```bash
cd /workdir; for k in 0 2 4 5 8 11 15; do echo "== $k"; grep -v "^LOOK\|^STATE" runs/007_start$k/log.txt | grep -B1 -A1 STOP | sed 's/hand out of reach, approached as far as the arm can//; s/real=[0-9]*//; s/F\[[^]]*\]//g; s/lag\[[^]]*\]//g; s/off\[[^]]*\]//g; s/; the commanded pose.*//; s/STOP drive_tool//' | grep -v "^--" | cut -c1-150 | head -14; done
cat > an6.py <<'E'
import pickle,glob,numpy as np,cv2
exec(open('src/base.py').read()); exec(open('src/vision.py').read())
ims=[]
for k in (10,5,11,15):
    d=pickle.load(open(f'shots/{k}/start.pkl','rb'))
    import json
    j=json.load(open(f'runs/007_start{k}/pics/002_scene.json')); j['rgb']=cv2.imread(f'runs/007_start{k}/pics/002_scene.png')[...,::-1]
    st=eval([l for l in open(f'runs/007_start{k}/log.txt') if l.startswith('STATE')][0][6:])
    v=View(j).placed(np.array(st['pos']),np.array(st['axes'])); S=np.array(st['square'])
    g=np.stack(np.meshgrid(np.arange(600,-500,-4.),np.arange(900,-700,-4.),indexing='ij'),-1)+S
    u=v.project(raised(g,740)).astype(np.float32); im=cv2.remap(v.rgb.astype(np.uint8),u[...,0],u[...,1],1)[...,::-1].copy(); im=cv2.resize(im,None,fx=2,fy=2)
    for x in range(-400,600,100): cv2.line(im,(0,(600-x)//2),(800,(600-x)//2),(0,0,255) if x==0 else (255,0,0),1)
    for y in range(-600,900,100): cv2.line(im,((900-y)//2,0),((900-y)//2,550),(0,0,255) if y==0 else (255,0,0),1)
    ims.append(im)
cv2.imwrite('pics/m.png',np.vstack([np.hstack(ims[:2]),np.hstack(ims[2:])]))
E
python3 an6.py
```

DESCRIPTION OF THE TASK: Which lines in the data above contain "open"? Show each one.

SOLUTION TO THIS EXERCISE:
exec(open('src/base.py').read()); exec(open('src/vision.py').read())
    d=pickle.load(open(f'shots/{k}/start.pkl','rb'))
    j=json.load(open(f'runs/007_start{k}/pics/002_scene.json')); j['rgb']=cv2.imread(f'runs/007_start{k}/pics/002_scene.png')[...,::-1]
    st=eval([l for l in open(f'runs/007_start{k}/log.txt') if l.startswith('STATE')][0][6:])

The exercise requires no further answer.